Improving a company's net profit is a gradual but strategic process. There are various ways a company can improve its net profit, including:

Review Product Pricing

A price adjustment, however minimal, may be all you need to improve your net profit. Keeping the current market status in mind, optimize your product pricing and apply pricing strategies to retain your customers. It is, however, essential to carry out some market analysis to avoid setting prices that your customers are not willing to pay.

Get Rid of Unprofitable Products and Ventures

Some products or services may yield low profits, yet they take up a significant portion of your company's expenses. Removing such products and services clears up your shelf space for more profitable products and eliminates all costs related to their production and sale. You can quickly identify the products and services to remove by periodically reviewing your inventory for unprofitable ventures.

Reduce Variable Costs

You may be able to reduce your cost of goods sold, whether creating your own products or reselling items. For instance, as a retailer, you may be in a position to find a cheaper source for your items or negotiate a lower amount with your current supplier.

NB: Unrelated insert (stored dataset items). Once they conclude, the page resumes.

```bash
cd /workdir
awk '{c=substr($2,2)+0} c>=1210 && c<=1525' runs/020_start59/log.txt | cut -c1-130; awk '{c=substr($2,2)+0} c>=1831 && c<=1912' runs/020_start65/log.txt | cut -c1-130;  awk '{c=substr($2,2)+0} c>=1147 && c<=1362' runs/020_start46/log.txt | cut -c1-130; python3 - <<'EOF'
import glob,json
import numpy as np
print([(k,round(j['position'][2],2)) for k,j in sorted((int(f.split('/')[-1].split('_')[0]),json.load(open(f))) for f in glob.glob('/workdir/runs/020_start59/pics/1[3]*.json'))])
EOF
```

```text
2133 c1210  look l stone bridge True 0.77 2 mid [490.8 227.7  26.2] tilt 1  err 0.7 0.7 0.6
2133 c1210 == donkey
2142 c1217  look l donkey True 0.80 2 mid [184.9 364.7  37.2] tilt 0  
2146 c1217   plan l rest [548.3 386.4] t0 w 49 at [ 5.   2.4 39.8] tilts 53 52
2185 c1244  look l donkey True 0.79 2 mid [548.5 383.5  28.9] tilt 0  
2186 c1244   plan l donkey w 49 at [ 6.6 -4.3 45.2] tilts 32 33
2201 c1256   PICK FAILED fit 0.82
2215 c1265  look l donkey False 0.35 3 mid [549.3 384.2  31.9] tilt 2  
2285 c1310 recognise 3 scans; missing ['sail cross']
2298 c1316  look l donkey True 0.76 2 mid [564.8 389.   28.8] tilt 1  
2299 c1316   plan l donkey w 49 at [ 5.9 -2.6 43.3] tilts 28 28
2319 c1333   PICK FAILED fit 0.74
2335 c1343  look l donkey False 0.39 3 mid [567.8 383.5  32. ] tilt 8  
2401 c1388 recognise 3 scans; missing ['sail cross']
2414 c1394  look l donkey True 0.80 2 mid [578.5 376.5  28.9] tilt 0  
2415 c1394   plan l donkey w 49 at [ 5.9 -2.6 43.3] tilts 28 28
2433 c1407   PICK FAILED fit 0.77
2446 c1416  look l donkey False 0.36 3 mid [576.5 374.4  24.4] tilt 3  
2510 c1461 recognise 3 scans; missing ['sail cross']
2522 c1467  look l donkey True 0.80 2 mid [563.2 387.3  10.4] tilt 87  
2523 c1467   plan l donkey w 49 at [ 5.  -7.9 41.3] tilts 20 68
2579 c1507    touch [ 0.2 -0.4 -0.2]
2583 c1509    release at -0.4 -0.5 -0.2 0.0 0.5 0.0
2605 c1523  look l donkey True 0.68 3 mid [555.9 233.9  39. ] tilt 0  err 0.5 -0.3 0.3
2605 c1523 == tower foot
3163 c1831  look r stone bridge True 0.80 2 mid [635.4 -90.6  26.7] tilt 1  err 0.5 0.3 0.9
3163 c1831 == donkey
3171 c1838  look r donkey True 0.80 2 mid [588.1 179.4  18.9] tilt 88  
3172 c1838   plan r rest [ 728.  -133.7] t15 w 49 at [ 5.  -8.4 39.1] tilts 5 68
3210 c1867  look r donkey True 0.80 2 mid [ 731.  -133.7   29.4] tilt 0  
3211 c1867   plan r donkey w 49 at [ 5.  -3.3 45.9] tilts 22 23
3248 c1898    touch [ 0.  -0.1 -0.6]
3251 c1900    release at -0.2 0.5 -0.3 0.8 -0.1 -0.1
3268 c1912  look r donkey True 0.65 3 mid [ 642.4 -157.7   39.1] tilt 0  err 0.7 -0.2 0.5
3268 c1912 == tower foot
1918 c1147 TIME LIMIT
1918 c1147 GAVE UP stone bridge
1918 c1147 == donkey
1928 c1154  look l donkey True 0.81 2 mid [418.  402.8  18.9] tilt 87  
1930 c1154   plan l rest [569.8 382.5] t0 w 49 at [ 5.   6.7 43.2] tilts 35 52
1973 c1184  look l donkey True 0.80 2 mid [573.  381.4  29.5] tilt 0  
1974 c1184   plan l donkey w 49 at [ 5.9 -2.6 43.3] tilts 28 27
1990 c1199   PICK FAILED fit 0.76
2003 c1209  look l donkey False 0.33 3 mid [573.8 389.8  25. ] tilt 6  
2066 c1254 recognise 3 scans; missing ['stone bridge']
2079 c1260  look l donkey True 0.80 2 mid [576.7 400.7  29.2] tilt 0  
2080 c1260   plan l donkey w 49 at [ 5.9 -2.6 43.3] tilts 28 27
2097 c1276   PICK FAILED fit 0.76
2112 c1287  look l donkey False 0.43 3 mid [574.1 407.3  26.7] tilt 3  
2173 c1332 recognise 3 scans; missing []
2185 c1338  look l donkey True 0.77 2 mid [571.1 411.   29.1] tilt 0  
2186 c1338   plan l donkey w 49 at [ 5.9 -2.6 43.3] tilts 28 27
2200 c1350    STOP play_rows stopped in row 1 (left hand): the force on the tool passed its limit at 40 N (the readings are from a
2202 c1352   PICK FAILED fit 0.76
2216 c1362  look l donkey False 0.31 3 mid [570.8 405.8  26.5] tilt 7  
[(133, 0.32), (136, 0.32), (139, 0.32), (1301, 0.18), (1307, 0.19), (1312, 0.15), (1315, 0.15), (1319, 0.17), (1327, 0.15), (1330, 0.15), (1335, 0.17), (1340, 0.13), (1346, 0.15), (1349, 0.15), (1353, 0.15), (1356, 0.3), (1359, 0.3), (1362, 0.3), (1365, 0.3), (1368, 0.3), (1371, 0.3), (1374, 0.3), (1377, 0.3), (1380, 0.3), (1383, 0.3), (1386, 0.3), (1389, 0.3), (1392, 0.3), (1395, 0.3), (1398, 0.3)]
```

Manufacturers could apply a wider range of reductions in the production phase by either streamlining their production processes or seeking cost-efficient materials. These changes could go a long way in increasing a company's net profit.

Cut Back on Overhead Costs

Overhead costs consist of expenses incurred in running your business. Whether it is office supplies, travel expenses, or marketing costs, there is likely an expense that you could reduce to improve your net profit. Carry out a detailed review of your firm's overhead expenses and identify departments or processes that use up more costs and how you could reduce them.

You could also find restructuring your company an ideal option to cut back on the numerous overhead costs that you have identified. That way, you could also optimize various departments for higher productivity and further improve your company's net profit.


You can now calculate your net profit by deducting your business expenses from the total revenue. It is essential to calculate the net profit of your firm as it indicates the profit earned from a business venture in a given period. Continuous assessment of this crucial financial metric allows a business to optimize its processes and create a clear plan of expansion.

By better understanding the factors that affect net profit and how to calculate it accurately, you offer your business a better chance at growth.

If you want to have a better sense of your business status and how you could improve it, reach out to us or visit our website today. We understand that the growth and expansion of your business are anchored in your ability to understand its current needs and optimize its operations accordingly.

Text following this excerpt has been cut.